Even with a correct formula, you may encounter issues. The following are the most frequent problems and how to solve them.

Formula Output Shows UTC Time Instead of Converted Time

If the formula outputs the original UTC time, check that you are using dateAdd correctly. The first argument must be the Date property, not a text string. Also verify that the offset sign is correct. For time zones east of UTC (like Europe), you add hours. For west (like Americas), you subtract hours.

Daylight Saving Time Causes One-Hour Error Twice a Year

The formula above uses a month range for DST. This is not precise for all regions. For example, the United States changes clocks on the second Sunday in March and the first Sunday in November. To get exact DST boundaries, you would need a more complex formula that calculates the day of week. In practice, the month range works for most business scheduling needs. If you require exact DST transitions, consider using an external tool or a lookup table.

Viewing the Database in a Different Time Zone Changes the Date Property

Remember that the original Meeting Date property is still subject to Notion's automatic time zone conversion. If you open the database on a device set to Pacific Time, the raw date property will show a different time than what you entered. The formula property, because it outputs text, remains constant. Always use the formula output for scheduling decisions, not the raw date property.

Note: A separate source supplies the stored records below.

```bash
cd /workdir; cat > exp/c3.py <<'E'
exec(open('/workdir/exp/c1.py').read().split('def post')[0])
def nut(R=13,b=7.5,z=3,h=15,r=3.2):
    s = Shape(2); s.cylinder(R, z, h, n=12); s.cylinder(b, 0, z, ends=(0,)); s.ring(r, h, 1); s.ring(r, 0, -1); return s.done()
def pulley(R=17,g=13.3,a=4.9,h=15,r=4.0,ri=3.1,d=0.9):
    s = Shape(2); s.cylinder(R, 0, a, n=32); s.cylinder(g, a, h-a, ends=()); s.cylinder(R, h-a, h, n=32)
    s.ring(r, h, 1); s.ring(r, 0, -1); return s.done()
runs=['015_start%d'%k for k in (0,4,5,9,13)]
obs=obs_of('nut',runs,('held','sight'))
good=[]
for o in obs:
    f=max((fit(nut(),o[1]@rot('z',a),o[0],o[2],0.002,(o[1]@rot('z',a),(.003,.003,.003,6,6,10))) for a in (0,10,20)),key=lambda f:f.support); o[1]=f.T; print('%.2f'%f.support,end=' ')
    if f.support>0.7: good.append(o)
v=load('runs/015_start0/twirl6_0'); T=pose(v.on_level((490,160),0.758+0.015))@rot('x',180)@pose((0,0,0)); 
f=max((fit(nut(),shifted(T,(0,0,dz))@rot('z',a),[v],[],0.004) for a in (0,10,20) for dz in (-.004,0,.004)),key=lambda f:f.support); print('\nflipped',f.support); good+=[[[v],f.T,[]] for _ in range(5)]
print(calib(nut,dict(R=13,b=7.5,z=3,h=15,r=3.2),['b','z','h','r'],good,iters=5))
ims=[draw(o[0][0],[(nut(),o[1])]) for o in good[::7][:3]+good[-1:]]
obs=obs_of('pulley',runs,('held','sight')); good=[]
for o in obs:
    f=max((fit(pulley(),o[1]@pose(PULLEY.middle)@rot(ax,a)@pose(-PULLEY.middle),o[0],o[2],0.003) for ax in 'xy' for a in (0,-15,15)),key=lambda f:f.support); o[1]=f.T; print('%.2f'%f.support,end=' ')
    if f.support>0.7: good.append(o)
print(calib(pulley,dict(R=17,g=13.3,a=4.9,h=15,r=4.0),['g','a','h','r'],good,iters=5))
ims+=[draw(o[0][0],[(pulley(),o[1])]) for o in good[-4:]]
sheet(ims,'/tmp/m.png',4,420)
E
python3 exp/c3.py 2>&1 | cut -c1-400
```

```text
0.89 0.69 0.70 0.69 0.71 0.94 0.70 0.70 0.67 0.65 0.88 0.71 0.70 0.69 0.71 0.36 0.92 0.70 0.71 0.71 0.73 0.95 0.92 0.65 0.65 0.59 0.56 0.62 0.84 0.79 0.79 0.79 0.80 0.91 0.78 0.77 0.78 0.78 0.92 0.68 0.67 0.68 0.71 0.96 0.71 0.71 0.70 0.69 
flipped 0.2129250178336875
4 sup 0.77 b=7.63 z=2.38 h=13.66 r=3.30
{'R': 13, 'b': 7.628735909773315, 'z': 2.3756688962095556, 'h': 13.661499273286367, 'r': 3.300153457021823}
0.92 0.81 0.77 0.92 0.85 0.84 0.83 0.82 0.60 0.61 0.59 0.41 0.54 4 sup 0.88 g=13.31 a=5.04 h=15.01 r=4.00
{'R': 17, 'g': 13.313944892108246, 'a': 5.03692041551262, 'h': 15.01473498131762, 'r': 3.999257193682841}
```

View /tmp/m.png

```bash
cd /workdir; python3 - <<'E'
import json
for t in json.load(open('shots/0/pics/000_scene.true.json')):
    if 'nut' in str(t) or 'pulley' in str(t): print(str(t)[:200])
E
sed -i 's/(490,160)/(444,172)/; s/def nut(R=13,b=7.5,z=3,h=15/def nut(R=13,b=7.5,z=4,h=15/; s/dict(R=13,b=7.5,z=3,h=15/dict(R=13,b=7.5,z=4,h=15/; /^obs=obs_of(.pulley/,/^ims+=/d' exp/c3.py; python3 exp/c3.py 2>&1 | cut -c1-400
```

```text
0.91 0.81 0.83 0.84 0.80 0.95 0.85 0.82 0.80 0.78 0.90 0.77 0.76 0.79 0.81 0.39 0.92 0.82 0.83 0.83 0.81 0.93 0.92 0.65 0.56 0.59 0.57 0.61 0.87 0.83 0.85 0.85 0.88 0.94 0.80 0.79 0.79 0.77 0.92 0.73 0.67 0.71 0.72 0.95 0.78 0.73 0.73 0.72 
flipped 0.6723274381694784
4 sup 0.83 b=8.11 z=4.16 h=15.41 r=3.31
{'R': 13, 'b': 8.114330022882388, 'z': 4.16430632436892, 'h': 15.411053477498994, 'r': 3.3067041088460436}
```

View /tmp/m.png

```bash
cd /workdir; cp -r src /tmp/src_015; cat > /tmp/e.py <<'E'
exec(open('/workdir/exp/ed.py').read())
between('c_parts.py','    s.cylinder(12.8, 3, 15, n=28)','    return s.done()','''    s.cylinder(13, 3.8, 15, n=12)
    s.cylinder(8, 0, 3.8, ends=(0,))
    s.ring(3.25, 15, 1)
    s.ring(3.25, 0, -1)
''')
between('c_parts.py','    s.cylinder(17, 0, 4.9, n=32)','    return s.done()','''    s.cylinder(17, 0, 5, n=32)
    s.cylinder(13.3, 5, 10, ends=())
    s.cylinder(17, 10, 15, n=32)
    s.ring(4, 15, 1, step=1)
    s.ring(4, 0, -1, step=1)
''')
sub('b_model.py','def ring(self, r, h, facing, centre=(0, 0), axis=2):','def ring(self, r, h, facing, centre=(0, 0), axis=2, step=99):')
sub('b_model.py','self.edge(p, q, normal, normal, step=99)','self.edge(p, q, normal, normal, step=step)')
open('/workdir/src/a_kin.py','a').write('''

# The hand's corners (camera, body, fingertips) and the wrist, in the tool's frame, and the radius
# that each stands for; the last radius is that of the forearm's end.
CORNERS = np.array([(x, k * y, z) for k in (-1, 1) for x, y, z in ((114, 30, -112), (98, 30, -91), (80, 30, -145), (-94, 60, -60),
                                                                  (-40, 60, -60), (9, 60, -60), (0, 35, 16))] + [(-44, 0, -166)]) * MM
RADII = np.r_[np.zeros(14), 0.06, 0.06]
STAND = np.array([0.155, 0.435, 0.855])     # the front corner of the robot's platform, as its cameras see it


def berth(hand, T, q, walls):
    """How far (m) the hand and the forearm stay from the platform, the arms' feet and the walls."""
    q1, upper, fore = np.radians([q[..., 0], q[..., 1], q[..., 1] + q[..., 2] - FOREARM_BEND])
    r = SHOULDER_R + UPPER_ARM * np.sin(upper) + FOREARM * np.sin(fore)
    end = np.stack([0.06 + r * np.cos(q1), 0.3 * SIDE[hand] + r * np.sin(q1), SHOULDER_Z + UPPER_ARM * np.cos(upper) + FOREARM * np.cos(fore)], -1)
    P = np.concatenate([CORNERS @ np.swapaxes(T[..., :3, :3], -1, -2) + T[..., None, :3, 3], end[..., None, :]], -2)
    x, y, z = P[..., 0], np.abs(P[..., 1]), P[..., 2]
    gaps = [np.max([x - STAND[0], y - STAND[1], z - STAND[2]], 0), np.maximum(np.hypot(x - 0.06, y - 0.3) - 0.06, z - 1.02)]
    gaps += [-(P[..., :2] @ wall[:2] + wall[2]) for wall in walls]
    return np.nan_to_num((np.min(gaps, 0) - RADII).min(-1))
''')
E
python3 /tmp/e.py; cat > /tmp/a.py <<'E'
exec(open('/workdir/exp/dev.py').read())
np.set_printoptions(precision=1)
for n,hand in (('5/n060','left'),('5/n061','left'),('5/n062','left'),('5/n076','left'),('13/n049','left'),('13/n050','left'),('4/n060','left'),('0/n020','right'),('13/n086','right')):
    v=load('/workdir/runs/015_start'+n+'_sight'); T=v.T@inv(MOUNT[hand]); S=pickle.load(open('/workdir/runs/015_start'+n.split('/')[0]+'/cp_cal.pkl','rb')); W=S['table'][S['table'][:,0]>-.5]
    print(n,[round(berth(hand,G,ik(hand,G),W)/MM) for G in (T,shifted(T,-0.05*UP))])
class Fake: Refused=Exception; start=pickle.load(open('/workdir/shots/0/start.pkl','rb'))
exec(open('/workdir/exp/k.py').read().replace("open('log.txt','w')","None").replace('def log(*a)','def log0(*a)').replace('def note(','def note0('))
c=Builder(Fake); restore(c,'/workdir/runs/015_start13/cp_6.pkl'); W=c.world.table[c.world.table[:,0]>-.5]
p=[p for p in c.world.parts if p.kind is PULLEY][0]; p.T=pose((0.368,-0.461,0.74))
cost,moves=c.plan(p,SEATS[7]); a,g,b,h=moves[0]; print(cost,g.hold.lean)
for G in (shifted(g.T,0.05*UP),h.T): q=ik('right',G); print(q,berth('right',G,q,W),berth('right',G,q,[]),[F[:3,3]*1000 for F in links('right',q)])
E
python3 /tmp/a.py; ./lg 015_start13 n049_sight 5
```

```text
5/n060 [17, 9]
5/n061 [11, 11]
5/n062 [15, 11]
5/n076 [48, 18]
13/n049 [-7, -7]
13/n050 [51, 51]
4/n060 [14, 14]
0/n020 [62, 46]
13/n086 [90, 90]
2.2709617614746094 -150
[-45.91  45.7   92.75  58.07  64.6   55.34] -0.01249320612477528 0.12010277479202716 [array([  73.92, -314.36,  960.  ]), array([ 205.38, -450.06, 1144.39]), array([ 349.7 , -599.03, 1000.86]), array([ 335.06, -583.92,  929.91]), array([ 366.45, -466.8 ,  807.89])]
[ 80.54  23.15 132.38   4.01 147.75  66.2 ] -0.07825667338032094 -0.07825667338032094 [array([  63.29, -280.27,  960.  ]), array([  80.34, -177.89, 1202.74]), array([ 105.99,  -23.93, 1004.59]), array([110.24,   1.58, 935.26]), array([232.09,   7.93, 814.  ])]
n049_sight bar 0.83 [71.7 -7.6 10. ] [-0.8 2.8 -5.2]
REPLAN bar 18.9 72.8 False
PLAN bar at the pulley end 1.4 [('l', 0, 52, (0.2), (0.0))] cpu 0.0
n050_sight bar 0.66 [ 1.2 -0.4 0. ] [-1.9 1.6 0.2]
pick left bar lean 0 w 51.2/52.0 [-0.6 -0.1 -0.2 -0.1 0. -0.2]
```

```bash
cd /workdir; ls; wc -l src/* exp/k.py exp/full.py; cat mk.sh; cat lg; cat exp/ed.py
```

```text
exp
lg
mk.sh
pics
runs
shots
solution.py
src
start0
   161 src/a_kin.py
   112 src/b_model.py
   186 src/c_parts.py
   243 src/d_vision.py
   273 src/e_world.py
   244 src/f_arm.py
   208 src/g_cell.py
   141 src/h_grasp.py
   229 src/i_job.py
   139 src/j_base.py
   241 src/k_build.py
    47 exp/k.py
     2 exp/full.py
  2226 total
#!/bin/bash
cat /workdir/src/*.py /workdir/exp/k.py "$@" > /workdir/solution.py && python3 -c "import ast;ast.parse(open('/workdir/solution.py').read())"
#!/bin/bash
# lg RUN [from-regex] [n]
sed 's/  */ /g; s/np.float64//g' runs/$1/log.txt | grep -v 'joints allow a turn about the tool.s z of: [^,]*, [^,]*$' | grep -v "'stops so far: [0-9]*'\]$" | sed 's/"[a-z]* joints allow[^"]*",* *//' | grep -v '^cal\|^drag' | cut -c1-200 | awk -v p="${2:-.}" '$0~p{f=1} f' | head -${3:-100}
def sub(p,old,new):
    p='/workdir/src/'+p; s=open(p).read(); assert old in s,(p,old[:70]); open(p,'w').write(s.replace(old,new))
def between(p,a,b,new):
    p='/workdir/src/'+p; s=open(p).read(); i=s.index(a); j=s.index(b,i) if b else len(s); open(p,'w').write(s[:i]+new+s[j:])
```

Formula Options Compared: Text Output vs Date Output

Item Text Formula (Recommended) Date Formula (Not Recommended)
Output type Plain text string Date object
Time zone stability Fixed — does not change per viewer Changes based on viewer's local time zone
Sorting Alphabetical, not chronological Chronological
Filtering Text-based only Date range filters work
Use case Displaying meeting times in a fixed time zone If you need sorting and filtering by the original UTC time

For most scheduling needs, the text formula is the better choice. It ensures every participant sees the same time regardless of their location. If you need sorting by meeting time, keep the original Date property for sorting and add a separate text formula for display.

You can now build a Notion formula that converts UTC dates to any target time zone and displays the time as a fixed string. Start by creating a simple formula with a static offset, then add DST handling and a time zone selector if needed. For advanced scheduling with multiple time zones, consider using a Select property to let each row specify its own offset. The key is to output text so Notion never re-converts the value.